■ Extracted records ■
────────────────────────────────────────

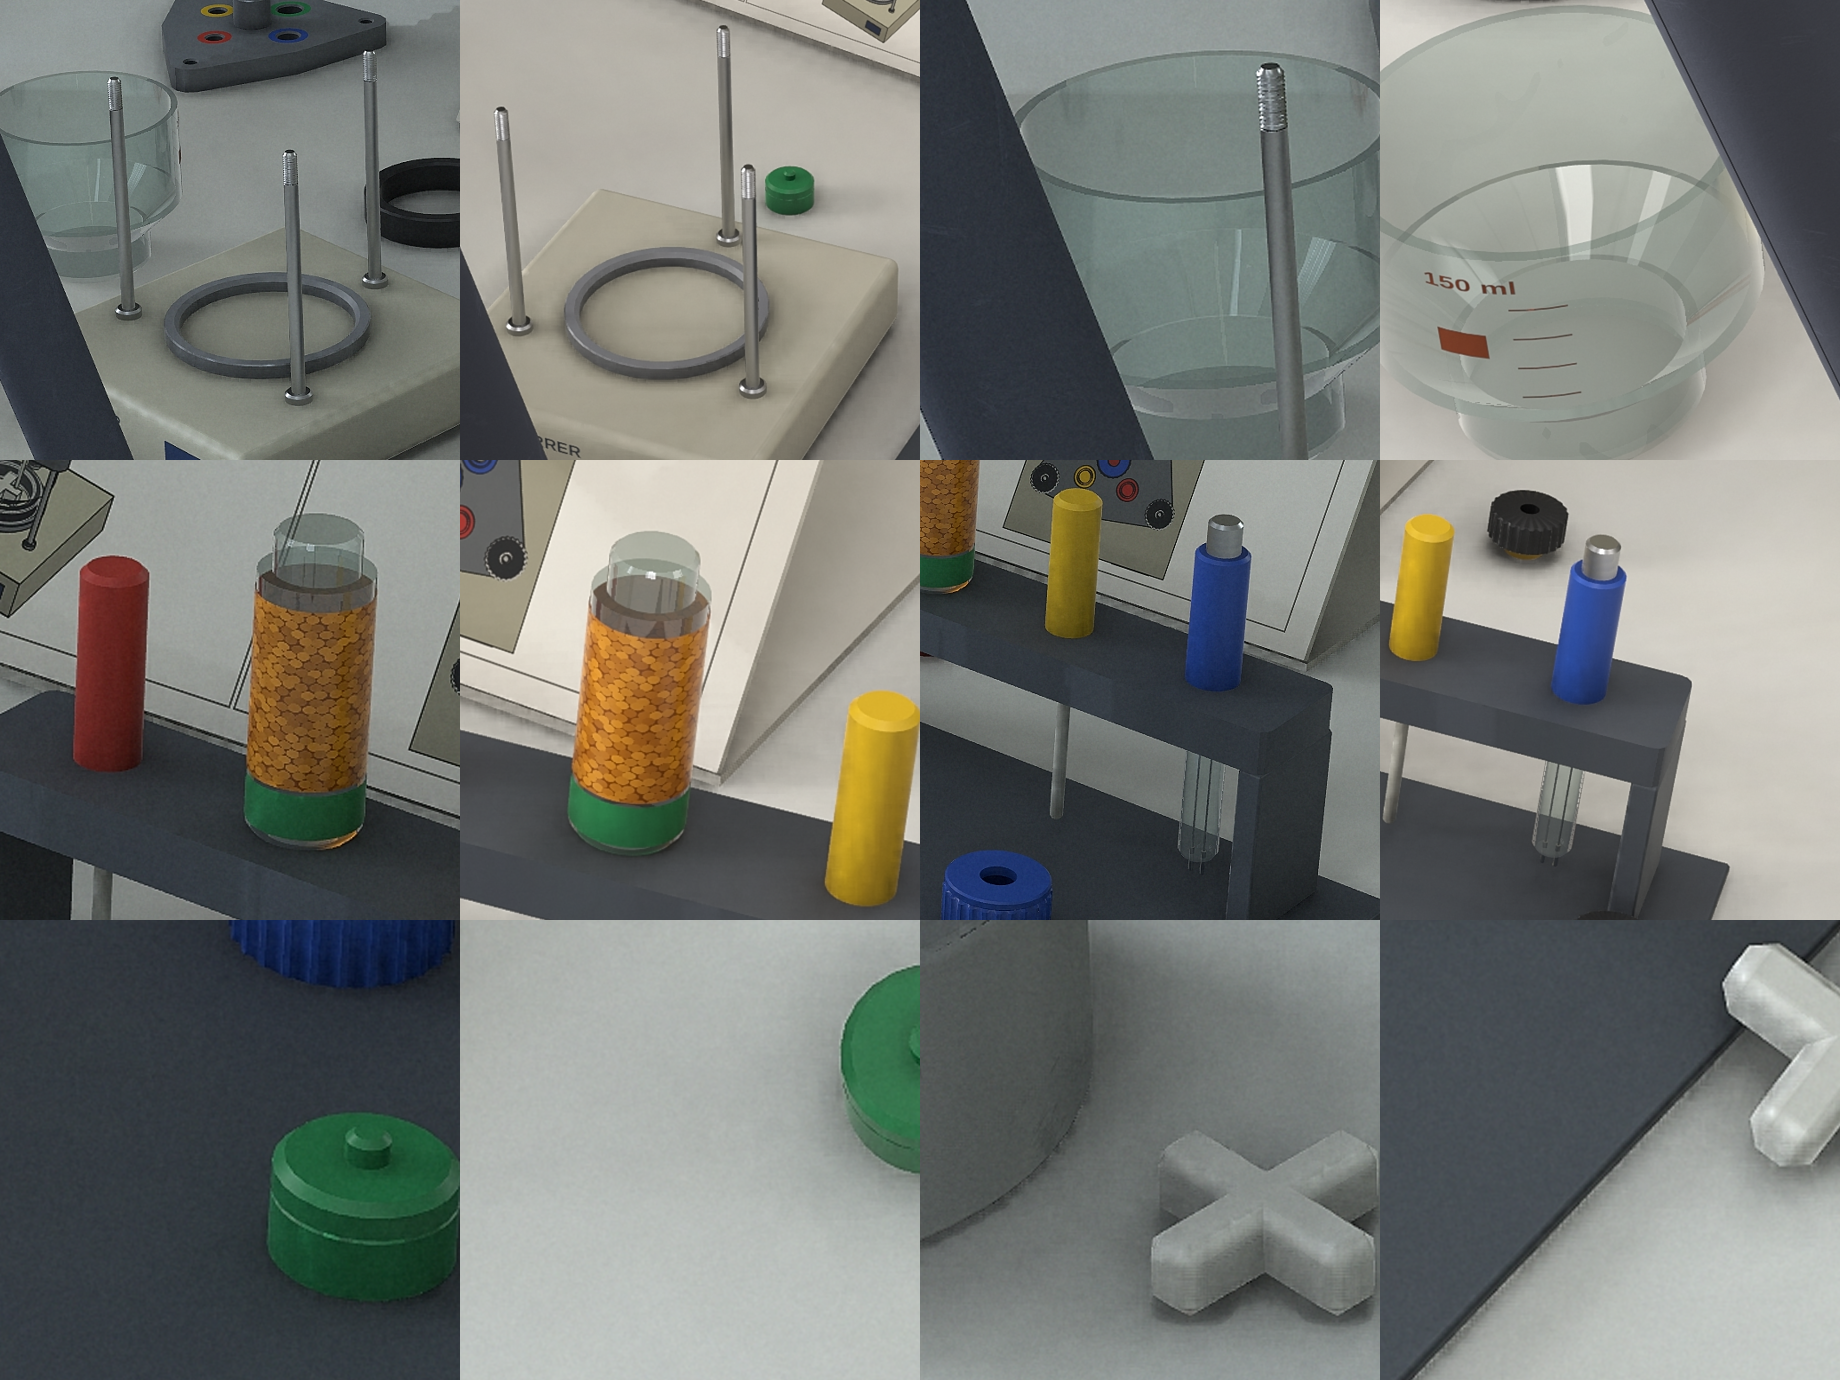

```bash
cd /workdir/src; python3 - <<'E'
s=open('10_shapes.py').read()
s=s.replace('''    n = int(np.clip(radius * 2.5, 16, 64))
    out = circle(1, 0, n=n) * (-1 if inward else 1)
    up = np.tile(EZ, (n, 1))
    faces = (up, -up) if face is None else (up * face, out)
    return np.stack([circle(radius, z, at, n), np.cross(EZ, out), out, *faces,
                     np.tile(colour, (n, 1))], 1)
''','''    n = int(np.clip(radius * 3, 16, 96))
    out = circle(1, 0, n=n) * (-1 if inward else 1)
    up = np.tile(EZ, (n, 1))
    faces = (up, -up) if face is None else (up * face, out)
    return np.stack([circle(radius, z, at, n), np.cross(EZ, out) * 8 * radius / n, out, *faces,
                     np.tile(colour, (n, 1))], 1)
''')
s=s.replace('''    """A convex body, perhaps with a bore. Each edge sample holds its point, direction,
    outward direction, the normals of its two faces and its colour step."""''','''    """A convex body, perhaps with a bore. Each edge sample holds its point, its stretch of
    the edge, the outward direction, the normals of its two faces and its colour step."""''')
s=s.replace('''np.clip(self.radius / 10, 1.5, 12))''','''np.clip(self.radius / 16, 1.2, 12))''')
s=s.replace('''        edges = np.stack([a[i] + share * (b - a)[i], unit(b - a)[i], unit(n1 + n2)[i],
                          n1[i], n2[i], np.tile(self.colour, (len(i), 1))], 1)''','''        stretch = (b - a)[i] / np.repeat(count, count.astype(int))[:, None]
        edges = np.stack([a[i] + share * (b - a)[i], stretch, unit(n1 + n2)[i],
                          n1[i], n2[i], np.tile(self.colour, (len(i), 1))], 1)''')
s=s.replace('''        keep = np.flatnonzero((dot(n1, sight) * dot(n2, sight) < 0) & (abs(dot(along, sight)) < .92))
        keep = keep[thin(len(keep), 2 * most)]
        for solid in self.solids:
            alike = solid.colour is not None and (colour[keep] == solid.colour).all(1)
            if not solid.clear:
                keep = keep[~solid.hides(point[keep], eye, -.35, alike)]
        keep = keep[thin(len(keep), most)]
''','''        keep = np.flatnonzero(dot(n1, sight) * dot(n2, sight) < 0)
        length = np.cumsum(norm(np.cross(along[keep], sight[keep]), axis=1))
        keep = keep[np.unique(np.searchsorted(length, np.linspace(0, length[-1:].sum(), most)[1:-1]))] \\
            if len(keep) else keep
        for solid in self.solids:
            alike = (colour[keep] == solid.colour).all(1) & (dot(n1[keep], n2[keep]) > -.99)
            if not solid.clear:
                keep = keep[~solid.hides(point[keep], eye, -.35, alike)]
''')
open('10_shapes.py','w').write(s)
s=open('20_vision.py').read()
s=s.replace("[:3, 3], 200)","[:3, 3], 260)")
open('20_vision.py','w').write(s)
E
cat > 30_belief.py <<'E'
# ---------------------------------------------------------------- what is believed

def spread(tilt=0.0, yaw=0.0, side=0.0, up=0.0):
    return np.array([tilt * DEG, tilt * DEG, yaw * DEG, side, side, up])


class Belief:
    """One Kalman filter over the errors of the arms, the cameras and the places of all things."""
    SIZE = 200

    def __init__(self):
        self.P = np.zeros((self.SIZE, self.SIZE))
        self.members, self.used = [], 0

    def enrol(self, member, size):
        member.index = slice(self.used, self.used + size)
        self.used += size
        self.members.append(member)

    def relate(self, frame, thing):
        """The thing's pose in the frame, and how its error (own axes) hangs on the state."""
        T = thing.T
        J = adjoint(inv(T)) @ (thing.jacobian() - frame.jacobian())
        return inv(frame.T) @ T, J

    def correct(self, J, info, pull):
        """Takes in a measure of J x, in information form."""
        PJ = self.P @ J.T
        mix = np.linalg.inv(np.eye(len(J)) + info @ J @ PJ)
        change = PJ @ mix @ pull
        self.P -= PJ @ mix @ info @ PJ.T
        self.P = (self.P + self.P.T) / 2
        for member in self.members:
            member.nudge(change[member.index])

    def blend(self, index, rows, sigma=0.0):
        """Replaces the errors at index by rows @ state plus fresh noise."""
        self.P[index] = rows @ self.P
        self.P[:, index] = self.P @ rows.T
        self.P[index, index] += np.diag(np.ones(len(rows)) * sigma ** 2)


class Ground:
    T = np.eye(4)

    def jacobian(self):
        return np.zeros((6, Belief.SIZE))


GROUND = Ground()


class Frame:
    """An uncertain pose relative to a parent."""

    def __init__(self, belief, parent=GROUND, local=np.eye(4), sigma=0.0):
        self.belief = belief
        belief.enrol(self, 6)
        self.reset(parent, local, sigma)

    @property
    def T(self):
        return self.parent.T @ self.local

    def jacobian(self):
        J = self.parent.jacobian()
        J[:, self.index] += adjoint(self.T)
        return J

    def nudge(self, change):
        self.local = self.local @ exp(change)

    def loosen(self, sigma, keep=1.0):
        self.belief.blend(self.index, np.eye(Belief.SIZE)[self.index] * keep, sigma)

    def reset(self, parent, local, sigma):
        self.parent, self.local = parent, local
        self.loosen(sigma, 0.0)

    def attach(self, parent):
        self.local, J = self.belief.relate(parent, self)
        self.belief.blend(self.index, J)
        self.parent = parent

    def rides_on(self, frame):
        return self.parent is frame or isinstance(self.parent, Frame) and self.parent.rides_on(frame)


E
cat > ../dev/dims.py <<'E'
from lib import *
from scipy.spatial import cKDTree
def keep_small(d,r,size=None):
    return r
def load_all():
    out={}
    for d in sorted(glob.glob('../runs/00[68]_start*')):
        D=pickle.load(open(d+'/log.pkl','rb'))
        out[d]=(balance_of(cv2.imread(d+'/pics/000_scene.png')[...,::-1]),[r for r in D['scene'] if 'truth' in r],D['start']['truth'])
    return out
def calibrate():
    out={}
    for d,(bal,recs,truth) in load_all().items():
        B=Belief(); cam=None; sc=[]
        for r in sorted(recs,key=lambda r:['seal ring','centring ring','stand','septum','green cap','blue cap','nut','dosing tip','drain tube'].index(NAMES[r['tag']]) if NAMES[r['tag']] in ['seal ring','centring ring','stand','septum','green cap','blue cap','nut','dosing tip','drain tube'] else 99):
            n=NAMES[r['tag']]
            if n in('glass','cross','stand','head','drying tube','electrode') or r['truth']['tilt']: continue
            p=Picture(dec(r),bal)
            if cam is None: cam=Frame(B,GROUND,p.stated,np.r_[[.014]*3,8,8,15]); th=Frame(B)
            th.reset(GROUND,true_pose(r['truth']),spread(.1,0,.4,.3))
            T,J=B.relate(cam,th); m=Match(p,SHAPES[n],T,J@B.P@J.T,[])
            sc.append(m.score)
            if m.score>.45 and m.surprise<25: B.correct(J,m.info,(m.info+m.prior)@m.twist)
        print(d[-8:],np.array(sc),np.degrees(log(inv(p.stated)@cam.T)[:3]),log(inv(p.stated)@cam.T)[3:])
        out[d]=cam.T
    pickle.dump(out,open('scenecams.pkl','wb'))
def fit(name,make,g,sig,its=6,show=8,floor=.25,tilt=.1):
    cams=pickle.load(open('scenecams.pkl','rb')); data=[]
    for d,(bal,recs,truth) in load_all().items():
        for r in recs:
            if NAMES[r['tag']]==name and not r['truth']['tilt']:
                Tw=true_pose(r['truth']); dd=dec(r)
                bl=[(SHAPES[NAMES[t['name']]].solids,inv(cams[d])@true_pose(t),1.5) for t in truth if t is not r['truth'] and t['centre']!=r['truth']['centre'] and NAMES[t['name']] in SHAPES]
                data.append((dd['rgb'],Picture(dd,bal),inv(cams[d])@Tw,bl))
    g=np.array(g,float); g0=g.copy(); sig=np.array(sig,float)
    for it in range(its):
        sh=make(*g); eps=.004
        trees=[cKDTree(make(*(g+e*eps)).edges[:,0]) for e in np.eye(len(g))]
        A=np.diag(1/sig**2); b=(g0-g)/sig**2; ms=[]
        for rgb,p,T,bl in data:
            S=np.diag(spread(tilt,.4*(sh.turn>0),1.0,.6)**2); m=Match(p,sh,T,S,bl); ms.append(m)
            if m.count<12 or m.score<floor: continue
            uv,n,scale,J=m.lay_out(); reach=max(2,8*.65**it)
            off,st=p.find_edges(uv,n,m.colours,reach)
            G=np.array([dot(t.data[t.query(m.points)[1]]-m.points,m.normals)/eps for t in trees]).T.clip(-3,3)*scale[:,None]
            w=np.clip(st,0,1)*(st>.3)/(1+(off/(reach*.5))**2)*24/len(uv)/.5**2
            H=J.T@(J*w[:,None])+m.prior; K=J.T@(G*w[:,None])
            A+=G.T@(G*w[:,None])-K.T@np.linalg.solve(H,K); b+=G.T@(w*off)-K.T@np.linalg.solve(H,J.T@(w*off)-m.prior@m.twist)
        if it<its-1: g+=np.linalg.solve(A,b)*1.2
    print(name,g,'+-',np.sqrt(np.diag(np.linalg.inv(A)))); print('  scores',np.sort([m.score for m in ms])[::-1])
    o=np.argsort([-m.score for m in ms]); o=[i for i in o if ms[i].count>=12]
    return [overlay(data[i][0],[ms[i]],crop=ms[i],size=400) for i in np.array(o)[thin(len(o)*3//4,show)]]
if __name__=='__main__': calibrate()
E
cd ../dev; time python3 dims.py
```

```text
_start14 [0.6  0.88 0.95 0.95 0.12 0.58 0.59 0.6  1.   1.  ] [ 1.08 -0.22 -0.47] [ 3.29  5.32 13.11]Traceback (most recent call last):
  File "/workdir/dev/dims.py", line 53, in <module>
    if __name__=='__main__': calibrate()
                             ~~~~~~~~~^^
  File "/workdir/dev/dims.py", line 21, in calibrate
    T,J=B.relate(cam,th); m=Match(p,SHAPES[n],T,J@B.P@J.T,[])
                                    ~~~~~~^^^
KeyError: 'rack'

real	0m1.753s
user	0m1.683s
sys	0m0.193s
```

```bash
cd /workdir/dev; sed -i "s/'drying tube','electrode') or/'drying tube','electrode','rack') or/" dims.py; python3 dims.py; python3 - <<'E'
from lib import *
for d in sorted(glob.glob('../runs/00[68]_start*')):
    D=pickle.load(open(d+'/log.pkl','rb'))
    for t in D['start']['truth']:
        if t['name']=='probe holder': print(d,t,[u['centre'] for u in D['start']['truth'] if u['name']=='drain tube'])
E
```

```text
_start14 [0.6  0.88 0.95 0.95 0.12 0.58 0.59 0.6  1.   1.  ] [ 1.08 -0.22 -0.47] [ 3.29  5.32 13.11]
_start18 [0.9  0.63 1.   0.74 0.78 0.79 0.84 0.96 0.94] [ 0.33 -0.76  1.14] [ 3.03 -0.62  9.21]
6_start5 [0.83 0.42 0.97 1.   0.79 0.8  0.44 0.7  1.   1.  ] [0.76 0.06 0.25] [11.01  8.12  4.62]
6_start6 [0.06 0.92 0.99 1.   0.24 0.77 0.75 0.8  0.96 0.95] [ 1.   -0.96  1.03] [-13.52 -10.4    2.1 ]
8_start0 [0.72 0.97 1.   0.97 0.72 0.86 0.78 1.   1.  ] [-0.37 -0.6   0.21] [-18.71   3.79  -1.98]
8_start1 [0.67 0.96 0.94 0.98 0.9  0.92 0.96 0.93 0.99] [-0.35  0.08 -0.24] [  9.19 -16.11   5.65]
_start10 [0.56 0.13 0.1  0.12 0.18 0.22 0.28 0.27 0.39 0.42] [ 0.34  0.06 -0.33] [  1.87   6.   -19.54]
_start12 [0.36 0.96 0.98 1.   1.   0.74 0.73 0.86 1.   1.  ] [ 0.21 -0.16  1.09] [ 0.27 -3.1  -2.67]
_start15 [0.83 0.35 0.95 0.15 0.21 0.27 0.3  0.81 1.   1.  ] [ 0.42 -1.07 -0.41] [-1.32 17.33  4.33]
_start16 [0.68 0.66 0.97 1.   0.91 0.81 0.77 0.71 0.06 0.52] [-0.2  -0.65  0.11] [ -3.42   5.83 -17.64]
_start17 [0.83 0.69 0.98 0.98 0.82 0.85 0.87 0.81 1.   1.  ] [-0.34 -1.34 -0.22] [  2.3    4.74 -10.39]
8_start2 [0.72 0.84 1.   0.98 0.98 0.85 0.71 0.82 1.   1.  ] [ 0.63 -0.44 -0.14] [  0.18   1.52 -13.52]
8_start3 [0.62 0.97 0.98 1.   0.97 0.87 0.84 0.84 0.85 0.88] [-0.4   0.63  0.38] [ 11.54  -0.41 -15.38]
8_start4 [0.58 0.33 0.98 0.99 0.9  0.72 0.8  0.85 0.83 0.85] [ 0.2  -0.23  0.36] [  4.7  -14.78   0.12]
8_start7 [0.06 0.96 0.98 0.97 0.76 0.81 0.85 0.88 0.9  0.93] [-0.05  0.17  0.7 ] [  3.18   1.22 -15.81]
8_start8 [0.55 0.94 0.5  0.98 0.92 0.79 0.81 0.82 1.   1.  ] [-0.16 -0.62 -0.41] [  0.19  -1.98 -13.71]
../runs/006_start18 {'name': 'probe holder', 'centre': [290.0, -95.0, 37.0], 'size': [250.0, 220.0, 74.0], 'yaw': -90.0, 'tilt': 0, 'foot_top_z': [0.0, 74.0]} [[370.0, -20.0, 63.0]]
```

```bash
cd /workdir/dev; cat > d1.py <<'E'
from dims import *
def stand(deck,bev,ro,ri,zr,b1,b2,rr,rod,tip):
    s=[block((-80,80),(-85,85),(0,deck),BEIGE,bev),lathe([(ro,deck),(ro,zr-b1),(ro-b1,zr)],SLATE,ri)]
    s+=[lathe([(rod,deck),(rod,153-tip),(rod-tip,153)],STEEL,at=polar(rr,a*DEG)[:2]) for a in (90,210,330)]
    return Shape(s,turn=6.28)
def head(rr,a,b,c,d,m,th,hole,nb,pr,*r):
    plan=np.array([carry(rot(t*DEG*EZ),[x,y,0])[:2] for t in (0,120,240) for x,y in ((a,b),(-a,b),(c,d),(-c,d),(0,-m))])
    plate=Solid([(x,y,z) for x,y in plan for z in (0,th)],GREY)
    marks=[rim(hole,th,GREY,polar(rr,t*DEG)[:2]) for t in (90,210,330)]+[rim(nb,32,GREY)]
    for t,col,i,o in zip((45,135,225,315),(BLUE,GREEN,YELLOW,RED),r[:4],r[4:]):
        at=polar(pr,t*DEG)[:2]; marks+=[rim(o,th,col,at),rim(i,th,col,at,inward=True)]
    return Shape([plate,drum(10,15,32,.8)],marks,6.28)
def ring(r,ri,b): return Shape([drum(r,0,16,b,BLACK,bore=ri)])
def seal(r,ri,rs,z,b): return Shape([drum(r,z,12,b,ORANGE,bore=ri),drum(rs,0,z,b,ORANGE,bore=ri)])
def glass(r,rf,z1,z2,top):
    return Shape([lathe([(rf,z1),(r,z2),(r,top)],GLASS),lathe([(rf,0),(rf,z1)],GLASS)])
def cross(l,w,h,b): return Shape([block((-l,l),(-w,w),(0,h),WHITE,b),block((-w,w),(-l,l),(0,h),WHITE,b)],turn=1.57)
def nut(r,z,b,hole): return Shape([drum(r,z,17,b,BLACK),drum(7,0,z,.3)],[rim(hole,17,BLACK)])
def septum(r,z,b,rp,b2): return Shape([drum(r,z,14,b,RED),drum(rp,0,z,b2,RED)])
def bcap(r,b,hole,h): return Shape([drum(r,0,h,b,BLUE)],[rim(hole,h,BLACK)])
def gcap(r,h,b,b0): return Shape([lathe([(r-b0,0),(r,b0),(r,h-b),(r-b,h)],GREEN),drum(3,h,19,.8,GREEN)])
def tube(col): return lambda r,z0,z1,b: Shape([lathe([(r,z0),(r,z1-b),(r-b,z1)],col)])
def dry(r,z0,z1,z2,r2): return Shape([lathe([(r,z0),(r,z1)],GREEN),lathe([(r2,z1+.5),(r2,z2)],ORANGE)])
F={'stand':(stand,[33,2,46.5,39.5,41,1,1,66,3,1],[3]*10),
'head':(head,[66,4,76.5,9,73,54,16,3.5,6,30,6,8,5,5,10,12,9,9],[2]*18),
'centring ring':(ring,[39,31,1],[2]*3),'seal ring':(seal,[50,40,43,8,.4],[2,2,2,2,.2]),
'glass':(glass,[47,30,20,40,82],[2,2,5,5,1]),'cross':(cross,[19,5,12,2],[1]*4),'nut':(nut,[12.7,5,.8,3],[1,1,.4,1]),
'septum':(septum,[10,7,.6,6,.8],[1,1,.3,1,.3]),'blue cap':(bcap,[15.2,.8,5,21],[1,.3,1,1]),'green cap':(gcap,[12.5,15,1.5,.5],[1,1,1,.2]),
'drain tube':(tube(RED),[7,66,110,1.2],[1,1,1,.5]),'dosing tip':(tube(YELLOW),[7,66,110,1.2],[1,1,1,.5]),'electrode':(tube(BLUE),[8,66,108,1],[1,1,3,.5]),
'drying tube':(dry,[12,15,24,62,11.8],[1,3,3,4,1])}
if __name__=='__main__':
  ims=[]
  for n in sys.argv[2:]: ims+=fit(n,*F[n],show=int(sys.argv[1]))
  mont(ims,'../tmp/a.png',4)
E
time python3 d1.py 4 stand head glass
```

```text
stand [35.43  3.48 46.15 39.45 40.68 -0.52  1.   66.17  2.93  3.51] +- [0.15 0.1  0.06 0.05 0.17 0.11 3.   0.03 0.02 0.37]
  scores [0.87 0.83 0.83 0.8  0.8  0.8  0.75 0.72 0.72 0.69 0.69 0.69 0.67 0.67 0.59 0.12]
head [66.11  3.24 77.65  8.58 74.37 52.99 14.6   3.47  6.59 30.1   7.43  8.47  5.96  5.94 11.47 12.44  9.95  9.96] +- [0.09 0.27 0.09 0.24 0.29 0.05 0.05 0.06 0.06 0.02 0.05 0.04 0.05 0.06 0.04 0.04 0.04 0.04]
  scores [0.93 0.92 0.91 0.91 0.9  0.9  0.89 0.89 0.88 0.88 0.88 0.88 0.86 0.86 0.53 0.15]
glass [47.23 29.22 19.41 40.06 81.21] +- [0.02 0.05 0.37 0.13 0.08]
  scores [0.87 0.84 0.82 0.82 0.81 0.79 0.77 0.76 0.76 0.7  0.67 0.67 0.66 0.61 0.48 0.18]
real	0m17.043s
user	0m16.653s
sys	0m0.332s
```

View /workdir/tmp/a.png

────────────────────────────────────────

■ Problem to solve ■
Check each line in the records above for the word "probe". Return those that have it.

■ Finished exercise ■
        if t['name']=='probe holder': print(d,t,[u['centre'] for u in D['start']['truth'] if u['name']=='drain tube'])
../runs/006_start18 {'name': 'probe holder', 'centre': [290.0, -95.0, 37.0], 'size': [250.0, 220.0, 74.0], 'yaw': -90.0, 'tilt': 0, 'foot_top_z': [0.0, 74.0]} [[370.0, -20.0, 63.0]]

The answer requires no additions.